Download the Labcorp protocol and learn more about the benefits of using PacBio sequencing for SARS-CoV-2 surveillance.
Sunday is Rare Disease Day – a time to honor the patients, families, caregivers, and healthcare professionals who are part of the rare disease community.
At PacBio, we are passionate about supporting this community and providing tools that help improve the ability of scientists and clinicians to deliver valuable answers to families and reduce what can be a years-long diagnostic odyssey. And while each ‘rare’ disease may affect a limited number of people, collectively these diseases affect hundreds of millions of people around the world.

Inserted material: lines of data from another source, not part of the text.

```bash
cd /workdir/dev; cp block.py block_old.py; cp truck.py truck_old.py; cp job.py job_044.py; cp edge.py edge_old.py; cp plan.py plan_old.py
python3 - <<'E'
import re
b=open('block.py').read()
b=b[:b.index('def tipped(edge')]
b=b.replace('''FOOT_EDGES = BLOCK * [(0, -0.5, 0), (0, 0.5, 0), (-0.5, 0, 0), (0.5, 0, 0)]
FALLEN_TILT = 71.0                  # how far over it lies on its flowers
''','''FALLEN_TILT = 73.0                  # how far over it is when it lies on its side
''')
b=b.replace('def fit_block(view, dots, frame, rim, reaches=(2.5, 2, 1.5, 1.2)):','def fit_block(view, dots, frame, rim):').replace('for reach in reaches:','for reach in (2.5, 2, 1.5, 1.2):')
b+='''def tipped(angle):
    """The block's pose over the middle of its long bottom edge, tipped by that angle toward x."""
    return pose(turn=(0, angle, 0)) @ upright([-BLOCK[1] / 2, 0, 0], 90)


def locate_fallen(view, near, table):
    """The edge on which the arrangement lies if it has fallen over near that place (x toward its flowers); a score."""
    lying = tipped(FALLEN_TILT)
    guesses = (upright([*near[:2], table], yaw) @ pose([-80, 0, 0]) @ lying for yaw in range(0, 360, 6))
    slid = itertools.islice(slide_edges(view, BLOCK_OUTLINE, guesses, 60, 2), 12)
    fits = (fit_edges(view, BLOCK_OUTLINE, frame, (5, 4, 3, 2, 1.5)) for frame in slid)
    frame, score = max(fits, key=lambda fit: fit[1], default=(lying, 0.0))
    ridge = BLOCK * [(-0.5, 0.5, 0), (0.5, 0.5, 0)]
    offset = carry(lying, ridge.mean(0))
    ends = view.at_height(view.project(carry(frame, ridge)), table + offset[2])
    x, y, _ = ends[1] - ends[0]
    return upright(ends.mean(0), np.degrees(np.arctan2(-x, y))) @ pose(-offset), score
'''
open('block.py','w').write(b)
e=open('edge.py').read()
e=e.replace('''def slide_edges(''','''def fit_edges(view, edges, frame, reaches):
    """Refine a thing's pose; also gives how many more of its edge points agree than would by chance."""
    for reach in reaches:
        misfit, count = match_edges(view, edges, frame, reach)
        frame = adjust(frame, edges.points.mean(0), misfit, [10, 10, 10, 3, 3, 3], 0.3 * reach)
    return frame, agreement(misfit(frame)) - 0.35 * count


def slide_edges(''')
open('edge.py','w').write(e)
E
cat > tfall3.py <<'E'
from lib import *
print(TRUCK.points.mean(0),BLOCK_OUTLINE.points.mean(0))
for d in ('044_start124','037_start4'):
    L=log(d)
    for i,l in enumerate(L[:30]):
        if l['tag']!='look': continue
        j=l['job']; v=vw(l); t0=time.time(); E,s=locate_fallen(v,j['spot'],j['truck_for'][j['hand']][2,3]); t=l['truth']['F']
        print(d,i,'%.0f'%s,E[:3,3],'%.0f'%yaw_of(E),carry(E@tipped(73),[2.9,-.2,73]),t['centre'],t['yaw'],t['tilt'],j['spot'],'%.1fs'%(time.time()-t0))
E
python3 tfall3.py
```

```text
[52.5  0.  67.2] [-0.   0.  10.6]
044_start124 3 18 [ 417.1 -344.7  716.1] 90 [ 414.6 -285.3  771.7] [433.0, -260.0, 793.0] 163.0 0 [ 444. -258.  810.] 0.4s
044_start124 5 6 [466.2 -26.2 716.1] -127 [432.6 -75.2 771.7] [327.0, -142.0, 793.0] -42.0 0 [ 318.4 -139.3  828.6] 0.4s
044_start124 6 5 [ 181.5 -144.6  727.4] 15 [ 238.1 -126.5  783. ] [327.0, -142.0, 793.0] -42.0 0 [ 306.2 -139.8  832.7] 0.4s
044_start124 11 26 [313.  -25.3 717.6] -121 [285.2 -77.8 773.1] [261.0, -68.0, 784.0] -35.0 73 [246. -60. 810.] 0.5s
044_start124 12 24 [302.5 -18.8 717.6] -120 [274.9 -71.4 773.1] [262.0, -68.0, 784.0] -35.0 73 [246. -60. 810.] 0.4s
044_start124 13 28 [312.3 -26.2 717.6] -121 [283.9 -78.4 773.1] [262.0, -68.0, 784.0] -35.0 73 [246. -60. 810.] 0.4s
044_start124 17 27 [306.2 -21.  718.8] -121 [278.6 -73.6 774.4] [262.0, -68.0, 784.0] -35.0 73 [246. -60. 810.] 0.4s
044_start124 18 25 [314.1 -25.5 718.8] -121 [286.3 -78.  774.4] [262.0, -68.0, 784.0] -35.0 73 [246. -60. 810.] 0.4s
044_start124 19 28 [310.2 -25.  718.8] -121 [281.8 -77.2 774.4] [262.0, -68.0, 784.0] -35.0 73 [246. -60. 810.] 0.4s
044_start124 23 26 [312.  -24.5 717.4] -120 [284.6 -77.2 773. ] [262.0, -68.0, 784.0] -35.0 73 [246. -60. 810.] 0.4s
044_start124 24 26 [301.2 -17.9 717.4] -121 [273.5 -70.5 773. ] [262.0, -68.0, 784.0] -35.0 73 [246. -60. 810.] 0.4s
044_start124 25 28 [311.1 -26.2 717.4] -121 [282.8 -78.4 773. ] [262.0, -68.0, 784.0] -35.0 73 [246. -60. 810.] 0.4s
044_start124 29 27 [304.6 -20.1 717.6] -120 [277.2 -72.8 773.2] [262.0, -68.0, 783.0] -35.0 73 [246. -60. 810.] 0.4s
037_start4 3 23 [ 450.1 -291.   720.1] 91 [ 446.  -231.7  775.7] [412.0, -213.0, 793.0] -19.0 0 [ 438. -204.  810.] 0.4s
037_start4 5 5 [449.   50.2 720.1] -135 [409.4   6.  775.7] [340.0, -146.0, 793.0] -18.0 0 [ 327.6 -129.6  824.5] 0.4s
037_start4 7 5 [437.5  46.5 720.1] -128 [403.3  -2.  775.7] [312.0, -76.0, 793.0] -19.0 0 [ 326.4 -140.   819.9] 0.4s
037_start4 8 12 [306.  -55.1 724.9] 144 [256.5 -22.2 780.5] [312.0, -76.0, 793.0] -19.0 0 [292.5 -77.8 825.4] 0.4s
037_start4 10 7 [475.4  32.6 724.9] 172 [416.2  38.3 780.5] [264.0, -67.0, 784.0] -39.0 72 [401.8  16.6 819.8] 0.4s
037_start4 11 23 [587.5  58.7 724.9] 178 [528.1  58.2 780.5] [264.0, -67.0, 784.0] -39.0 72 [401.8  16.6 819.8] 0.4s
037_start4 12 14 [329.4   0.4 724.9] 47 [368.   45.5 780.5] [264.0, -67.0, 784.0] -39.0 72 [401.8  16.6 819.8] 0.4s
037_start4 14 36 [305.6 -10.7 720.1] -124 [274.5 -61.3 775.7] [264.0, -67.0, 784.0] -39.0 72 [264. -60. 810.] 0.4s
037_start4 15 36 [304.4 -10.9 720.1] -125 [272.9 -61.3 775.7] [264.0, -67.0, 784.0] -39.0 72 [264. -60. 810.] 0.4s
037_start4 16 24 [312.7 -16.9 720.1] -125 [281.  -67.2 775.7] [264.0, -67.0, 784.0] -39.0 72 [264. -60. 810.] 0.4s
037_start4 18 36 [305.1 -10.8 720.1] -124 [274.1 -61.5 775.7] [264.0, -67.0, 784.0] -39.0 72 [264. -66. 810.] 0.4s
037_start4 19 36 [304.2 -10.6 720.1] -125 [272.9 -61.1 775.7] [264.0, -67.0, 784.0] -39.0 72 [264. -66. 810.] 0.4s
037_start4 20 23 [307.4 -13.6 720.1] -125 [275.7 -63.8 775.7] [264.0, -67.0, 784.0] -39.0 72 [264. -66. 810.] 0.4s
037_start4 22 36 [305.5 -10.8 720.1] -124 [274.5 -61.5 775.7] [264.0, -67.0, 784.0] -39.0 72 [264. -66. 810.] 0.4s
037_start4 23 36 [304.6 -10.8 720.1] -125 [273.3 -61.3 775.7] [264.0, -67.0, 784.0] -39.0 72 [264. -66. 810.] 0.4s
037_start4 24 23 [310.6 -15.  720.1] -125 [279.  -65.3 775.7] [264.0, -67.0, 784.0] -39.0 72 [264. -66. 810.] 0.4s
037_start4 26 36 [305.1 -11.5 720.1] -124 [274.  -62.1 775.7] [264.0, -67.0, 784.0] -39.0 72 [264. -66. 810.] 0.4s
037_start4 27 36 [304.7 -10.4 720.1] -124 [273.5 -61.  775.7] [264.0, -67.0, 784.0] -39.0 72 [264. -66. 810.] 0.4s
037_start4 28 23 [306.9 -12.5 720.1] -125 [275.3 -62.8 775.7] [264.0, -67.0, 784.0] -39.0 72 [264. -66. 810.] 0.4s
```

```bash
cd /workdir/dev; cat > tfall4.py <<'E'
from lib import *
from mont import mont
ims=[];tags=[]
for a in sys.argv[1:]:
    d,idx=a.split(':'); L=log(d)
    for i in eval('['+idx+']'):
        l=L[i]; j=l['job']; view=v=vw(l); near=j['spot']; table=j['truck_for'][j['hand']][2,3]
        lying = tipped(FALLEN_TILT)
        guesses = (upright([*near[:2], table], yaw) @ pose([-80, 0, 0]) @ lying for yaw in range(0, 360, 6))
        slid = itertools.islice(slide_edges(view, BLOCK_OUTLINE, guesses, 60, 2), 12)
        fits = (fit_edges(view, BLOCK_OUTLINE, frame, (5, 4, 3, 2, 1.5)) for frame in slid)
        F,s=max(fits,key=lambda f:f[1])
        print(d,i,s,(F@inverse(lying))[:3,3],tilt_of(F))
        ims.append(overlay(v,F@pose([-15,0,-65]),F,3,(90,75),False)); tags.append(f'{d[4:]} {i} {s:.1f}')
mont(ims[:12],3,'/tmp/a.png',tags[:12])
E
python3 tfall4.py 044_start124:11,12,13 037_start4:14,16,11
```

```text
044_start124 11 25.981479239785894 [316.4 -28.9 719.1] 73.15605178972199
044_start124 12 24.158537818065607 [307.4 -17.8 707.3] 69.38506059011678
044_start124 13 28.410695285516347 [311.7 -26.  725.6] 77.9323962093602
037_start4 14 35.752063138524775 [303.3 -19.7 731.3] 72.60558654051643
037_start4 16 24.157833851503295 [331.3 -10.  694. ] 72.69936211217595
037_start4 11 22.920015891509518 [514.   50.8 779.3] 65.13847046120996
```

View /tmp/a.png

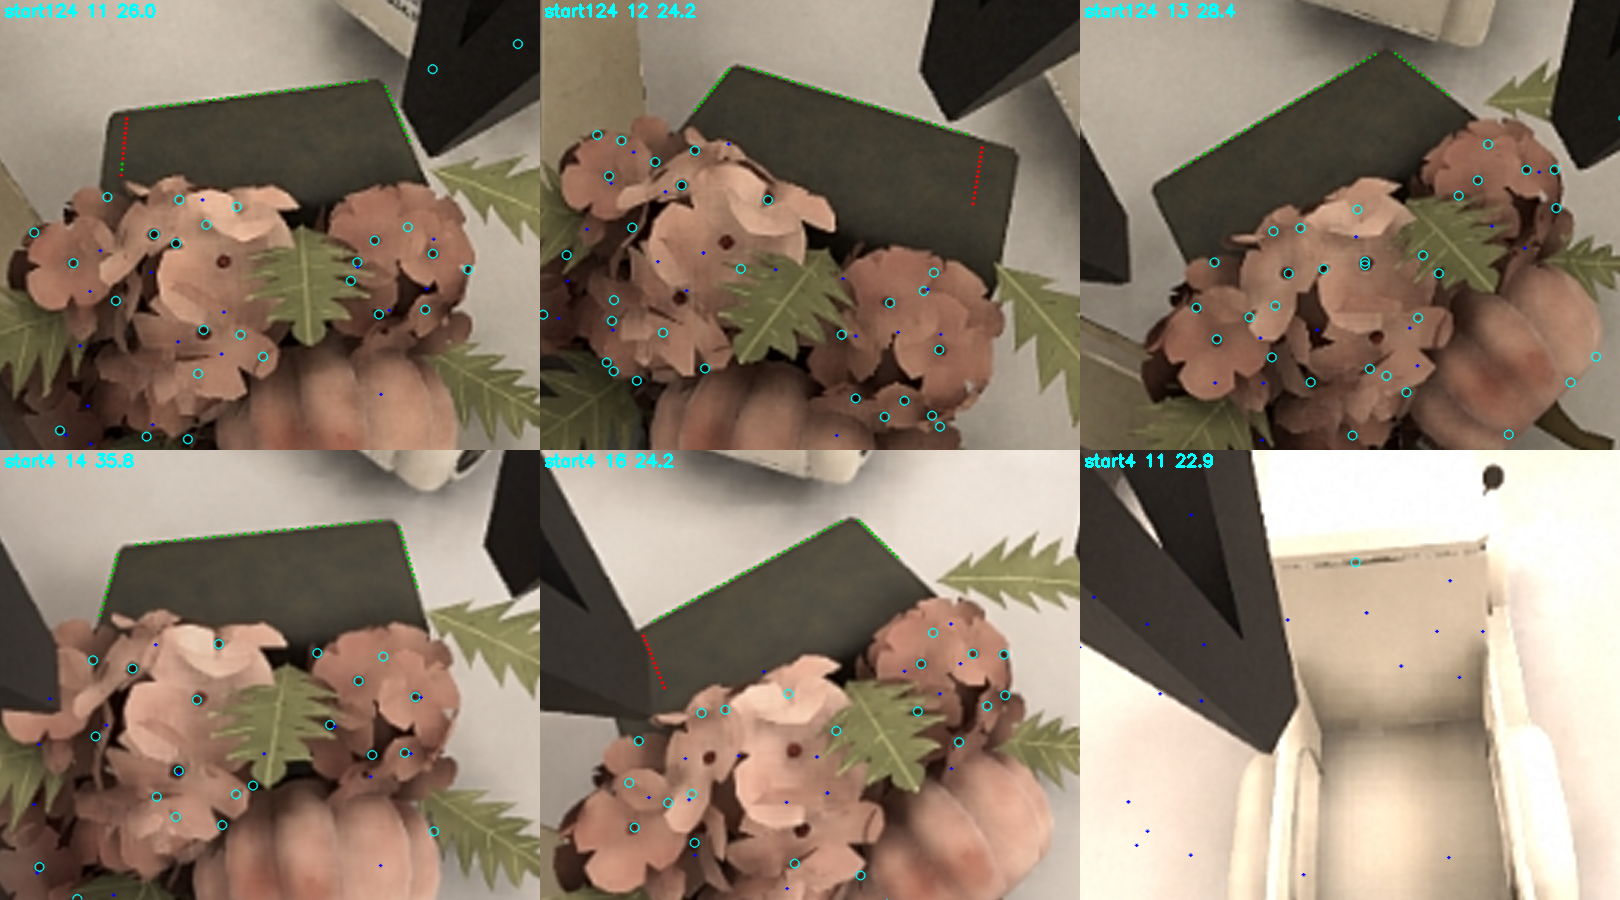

Since we last celebrated this special day, we’ve been particularly excited by the progress made by cutting-edge scientists and clinicians who are applying new technologies to find the genetic root causes of these diseases. Leading into Rare Disease Day, we’d like to highlight and acknowledge the work of these scientists who are striving to improve the lives of those affected by rare diseases.
In Missouri, the team at Children’s Mercy Kansas City recently announced the opening of a massive new pediatric research facility housing the Children’s Mercy Research Institute (CMRI). The institute, established in 2015 to accelerate precise diagnoses and treatments for complex childhood diseases, is built on a translational approach that brings science and medicine together seamlessly.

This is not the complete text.